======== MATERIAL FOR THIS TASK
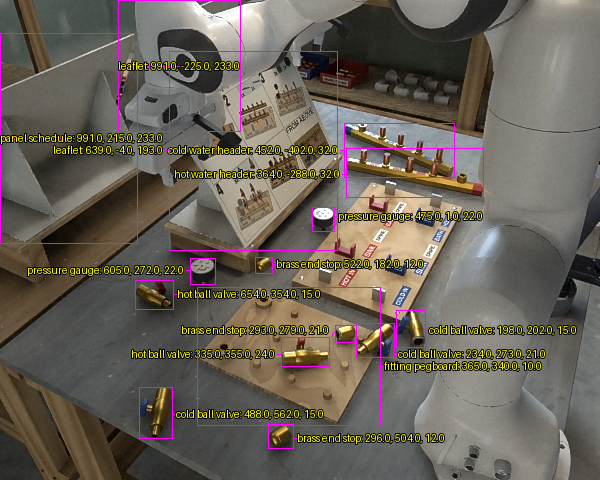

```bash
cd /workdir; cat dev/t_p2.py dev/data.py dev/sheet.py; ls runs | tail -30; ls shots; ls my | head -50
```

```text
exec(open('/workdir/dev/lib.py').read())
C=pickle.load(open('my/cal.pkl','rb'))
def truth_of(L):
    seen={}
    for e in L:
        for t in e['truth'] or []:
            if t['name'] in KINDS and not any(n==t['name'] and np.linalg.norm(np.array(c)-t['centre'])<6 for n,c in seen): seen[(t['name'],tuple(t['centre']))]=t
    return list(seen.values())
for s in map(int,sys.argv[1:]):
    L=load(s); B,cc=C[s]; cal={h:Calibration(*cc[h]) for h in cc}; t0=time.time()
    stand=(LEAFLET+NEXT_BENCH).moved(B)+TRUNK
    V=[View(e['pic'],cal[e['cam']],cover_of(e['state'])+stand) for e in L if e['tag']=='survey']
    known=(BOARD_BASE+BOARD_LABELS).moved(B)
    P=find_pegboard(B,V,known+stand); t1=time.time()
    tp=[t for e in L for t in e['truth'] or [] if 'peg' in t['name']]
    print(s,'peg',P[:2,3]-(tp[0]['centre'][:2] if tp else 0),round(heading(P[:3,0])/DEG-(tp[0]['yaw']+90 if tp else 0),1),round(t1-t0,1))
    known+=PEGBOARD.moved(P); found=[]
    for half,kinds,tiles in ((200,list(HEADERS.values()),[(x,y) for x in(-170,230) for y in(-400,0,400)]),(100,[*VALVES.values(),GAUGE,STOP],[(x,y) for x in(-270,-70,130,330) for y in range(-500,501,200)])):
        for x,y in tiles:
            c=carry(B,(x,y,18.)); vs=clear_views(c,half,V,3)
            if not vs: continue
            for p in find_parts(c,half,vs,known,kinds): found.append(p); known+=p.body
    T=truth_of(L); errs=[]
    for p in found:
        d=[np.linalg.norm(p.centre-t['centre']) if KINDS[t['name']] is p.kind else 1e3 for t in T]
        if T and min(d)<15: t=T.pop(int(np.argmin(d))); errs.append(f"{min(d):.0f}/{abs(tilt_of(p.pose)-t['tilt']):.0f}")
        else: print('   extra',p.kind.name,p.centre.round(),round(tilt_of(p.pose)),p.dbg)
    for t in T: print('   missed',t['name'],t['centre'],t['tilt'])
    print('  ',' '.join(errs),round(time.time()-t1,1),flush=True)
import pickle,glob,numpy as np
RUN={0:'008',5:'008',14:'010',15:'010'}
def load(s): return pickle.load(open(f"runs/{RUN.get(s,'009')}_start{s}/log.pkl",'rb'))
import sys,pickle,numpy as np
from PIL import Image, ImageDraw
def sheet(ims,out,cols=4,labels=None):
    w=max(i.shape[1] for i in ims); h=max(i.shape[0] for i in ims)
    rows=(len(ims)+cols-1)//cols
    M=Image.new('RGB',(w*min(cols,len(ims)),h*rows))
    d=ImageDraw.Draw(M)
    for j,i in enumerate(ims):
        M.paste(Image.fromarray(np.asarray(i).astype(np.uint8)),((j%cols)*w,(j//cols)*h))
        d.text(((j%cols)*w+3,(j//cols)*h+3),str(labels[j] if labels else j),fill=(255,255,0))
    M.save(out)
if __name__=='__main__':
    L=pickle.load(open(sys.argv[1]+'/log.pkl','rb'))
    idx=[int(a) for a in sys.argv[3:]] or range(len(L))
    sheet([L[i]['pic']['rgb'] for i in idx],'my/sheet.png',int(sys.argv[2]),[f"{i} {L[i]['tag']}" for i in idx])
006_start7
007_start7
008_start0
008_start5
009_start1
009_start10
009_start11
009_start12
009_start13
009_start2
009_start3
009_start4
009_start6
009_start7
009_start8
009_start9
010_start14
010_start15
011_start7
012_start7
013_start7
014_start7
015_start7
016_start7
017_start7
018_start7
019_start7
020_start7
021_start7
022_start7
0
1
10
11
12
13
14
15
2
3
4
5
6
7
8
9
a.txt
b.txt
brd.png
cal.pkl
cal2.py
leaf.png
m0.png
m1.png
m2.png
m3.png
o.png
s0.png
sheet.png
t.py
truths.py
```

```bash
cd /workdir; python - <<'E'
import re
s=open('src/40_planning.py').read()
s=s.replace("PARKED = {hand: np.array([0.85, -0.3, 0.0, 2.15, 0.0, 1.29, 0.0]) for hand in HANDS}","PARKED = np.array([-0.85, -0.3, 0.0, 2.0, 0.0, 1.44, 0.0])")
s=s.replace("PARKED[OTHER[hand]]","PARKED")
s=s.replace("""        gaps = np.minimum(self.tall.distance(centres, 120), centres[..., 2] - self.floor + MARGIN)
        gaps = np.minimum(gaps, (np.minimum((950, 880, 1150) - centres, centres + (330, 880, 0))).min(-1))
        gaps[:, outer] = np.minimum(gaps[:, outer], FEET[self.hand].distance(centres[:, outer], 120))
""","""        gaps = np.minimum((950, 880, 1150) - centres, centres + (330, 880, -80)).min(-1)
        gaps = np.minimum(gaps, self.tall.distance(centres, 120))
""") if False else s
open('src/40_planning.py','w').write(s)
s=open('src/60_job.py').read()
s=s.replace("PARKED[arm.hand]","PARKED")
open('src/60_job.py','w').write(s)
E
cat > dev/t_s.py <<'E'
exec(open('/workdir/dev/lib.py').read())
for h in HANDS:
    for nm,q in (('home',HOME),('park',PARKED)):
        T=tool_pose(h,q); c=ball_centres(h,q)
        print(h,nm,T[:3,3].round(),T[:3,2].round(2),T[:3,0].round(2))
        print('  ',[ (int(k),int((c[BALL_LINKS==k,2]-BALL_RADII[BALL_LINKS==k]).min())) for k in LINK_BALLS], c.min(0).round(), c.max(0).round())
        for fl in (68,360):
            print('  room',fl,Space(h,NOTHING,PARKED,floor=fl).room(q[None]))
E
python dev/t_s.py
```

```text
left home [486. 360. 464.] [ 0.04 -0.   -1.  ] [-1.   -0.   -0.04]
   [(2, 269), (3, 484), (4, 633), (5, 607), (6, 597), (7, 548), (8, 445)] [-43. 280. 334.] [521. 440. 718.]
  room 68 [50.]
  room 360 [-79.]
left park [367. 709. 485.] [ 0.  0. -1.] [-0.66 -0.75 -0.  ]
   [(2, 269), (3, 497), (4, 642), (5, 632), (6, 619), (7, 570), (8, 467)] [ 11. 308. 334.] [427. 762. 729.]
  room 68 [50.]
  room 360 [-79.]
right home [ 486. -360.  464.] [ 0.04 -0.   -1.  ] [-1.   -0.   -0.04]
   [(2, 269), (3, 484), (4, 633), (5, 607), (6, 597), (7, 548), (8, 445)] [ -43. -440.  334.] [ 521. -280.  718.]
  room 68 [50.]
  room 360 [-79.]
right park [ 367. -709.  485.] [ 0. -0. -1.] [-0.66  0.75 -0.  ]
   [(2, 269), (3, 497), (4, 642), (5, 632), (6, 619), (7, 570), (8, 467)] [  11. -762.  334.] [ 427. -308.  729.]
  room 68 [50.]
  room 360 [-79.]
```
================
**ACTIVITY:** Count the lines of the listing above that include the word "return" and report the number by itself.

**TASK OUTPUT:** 2